There’s something magical about the chime of carillon bells and there’s no better place to experience their charm than Mechelen, the international capital of carillon culture. 2022 sees the centenary of Mechelen’s Royal Carillon School, founded a hundred years ago by carillon innovator and expert Jef Denyn – and the celebrations are worth making some noise about.
In honour of the occasion, a themed walking route has been created allowing visitors to hear the city’s six carillons making the streets ring with joy up to eight times an hour. Called The Heavy Metal route. A passion for the carillon, it introduces the uninitiated to the many places in Mechelen linked with bells, carillons and carillonneurs.
The walk is available for download on the Visit Mechelen app and in pamphlet form. It’s the perfect length for a stroll, winding around the city for three and a half kilometres, with a slight detour to allow wheelchair users to access it too.

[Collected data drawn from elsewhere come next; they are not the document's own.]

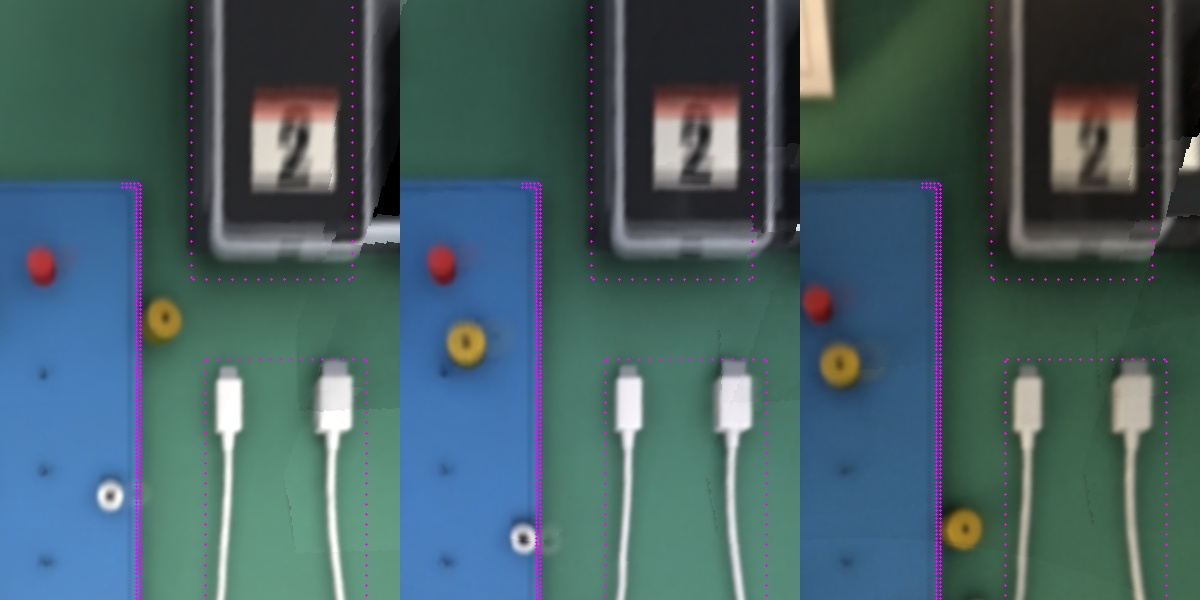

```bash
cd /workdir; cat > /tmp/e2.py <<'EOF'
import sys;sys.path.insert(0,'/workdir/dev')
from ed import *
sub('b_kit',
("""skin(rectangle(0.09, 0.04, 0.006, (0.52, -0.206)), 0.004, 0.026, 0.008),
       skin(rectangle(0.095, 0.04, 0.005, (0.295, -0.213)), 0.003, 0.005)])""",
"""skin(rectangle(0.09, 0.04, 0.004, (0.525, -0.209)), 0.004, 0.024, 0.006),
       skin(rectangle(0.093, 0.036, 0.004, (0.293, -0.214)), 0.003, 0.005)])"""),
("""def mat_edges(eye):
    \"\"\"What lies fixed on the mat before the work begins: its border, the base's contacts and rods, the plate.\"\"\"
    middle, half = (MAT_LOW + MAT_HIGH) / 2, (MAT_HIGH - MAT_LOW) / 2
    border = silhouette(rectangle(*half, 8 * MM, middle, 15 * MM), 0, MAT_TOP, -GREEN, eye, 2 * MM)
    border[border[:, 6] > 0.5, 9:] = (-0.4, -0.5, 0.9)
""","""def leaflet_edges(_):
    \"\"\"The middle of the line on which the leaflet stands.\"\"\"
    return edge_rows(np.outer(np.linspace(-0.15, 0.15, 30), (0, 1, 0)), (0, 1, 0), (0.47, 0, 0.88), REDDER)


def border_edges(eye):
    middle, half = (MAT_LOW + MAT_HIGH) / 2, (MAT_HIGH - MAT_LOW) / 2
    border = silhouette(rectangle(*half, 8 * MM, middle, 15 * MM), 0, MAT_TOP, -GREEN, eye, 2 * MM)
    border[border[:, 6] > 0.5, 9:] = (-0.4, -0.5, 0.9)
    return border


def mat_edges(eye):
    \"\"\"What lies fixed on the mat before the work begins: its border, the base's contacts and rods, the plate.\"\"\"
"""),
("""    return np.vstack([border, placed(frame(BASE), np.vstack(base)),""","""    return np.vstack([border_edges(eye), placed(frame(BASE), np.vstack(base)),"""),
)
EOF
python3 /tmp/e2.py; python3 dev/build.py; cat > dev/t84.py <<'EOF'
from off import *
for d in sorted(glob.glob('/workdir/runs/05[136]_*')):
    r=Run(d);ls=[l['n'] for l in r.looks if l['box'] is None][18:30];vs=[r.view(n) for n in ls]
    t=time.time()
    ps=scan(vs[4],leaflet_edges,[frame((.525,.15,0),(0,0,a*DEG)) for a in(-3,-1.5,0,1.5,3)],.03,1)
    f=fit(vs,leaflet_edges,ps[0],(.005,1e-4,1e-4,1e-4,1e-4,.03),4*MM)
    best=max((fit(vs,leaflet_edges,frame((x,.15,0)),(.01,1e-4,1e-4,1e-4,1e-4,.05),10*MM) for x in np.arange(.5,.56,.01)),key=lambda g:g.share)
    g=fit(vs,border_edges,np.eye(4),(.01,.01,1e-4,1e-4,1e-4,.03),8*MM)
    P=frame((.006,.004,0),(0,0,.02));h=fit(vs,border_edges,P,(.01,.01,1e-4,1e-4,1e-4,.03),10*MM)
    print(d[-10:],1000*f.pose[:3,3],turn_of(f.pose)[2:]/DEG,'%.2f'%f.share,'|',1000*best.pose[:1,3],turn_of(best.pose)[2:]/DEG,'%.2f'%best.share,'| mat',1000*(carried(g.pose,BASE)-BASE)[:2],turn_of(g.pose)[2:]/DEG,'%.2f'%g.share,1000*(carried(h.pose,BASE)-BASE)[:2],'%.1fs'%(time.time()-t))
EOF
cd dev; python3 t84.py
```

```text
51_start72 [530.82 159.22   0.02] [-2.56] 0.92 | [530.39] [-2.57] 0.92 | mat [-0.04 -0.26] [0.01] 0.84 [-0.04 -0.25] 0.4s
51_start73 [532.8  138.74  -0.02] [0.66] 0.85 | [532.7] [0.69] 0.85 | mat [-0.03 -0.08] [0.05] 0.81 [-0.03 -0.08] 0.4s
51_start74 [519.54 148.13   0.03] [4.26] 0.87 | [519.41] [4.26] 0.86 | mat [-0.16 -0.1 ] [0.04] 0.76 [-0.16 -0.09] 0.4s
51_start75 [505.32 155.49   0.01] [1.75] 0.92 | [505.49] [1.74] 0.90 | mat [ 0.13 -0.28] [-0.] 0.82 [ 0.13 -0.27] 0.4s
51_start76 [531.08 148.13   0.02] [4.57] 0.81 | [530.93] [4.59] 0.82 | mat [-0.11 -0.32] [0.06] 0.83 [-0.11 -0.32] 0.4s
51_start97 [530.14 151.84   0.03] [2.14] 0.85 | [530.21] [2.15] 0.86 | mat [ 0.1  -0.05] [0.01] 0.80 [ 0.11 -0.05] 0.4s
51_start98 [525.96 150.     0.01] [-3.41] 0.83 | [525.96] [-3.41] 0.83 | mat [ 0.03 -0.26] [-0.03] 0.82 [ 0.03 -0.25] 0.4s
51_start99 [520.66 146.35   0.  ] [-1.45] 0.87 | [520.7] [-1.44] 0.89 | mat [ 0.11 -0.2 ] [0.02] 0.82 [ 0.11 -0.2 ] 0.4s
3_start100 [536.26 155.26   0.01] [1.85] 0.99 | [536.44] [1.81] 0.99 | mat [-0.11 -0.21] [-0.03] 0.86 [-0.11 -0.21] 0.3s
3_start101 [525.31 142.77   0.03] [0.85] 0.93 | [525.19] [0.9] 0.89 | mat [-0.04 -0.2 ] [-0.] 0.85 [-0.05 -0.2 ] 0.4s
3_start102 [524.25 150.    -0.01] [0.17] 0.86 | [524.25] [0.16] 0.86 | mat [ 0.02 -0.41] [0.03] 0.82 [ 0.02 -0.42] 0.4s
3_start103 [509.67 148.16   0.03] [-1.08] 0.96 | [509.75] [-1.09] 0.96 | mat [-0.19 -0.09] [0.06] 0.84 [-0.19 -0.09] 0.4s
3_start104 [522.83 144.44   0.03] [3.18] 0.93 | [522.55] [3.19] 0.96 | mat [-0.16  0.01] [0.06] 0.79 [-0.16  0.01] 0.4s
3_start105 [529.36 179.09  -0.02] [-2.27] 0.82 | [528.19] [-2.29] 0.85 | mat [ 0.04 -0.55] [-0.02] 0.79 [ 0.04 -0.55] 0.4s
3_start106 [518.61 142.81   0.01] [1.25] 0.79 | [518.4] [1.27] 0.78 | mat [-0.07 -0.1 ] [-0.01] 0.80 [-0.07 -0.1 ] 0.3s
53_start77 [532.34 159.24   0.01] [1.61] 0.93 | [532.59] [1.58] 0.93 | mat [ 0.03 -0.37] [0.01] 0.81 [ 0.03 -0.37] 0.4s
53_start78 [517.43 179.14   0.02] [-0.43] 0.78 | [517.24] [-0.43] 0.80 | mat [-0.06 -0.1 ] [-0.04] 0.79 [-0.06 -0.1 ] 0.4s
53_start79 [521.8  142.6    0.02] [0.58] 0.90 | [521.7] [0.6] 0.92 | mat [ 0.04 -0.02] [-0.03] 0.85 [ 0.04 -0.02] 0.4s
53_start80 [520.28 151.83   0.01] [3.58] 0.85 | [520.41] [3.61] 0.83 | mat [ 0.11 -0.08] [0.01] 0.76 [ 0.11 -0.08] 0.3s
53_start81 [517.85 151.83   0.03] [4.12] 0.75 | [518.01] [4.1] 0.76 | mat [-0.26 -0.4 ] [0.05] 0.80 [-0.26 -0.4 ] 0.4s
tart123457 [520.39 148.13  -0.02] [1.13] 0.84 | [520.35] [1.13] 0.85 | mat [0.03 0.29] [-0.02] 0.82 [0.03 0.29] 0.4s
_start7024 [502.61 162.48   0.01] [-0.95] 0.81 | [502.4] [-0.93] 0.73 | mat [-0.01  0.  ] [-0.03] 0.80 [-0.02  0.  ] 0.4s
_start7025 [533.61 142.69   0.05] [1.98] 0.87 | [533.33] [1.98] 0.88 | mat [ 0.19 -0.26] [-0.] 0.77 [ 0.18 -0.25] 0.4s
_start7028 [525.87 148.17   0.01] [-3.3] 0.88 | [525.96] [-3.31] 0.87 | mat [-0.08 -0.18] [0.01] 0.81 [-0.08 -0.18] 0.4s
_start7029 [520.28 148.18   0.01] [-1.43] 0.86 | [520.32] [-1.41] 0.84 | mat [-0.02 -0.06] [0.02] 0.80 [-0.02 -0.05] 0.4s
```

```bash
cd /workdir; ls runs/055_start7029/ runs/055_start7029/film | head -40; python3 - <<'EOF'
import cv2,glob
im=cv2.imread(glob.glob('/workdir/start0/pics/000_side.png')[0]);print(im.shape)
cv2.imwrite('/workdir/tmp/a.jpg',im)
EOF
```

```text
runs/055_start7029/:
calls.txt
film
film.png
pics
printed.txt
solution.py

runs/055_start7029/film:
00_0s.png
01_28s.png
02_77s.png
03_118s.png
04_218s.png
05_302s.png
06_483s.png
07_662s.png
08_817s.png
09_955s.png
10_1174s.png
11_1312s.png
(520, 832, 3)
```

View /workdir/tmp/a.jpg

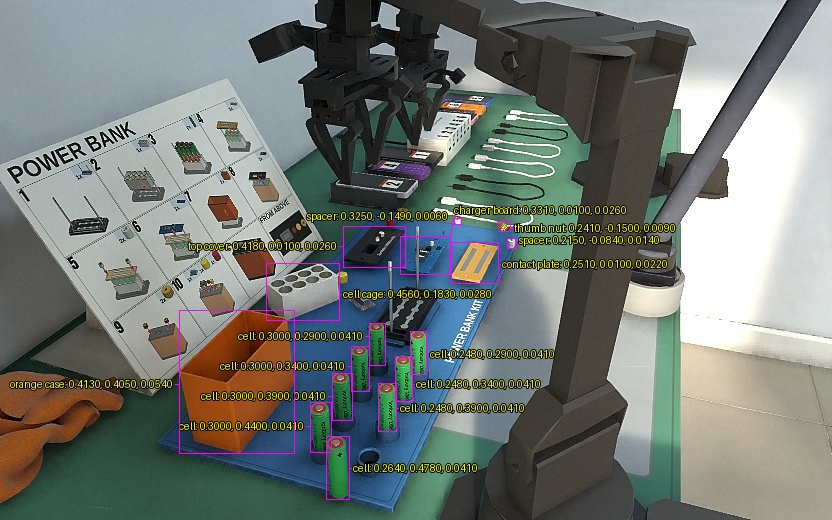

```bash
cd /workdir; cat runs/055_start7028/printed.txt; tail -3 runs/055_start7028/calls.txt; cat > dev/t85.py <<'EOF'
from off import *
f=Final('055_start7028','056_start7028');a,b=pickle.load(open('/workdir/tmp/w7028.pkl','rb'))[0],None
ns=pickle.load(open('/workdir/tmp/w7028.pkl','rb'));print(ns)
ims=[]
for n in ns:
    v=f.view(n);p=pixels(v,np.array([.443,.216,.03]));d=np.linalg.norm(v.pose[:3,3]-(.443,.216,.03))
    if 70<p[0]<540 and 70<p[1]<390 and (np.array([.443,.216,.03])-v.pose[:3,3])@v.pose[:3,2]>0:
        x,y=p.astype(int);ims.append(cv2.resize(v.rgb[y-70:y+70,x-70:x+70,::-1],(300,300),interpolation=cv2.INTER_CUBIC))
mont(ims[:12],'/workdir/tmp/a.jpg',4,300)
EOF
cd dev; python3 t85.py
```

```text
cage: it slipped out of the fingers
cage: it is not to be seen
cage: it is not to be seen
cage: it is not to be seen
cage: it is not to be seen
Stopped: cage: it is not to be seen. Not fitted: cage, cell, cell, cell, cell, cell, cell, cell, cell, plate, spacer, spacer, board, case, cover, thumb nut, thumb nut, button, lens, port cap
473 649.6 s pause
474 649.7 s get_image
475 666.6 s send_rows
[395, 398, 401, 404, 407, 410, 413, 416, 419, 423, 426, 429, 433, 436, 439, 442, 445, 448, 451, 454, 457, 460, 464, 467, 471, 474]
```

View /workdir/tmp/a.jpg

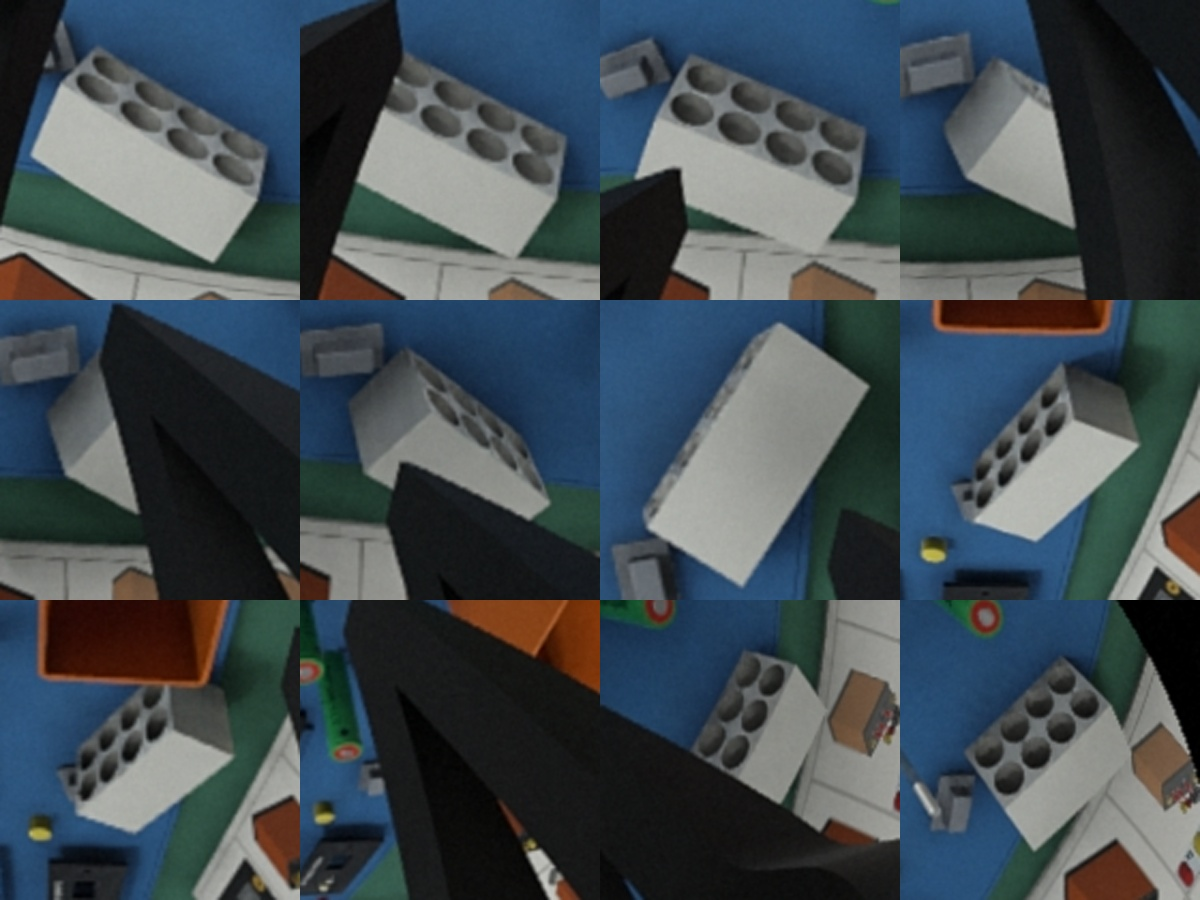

In addition, a QR code takes you to podcasts where you can hear enthusiasts, Mechelen natives, pupils and alumni of the Royal Carillon School talk about their passion. Alternatively, groups of up to 25 can join a guided tour. You’ll need to book ahead.
However you choose to do it, among the city’s carillon treasures, you’ll find the De Clippel house at number 6 Korenmarkt, where clockmaker Edward Michiels ran a construction yard for tower clocks and carillons from the 1890s. Using new-fangled electricity, Michiels’ became one of the most advanced producers in the country and today his pioneering workshop is protected as industrial heritage.
Don’t miss St Martin’s Garden (Sinte-Mettetuin, a haven of tranquillity in the city whose pavilion is home to the 50 bronze bells of the Carillon School’s ‘chamber carillon’ which took four years to perfect.
The history of the Jef Denyn Royal Carillon School is fascinating too. Its founder originally studied to be an engineer. But when his father, the official carilloneer of Mechelen, (yes – that job existed!) lost his sight and could no longer play, Denyn took over. Not only that, but he applied his engineering knowledge to vastly improve carillon technology. An interesting side note is that, during the First World War, Denyn, his wife Helene, son and four daughters were among the quarter million Belgian refugees who fled to England. They were taken in by organist and musicologist William Wooding Starmer in his house in Tunbridge Wells.
Back to the bells, and St Rumbold’s Tower is another must-see en route. One of just two towers with two carillons in the world, St Rumbold’s has 49 bells cast over a period of five centuries by twelve different bell-founders. Due to Jef Denyn’s technical advances, it is to this day considered a template for carillons around the world. Every seven and a half minutes, its automated cylinder mechanism plays an evocative melody. As if that weren’t enough, in 1981 the tower’s concert carillon was added. Imagine the scene as a gigantic crane went to work lifting 40 tons of bells into the city skies. Now that’s some seriously heavy metal.
Discover this mighty instrument and enjoy the tales that surround it, accompanied by the enchanting peal of bells in Mechelen this year.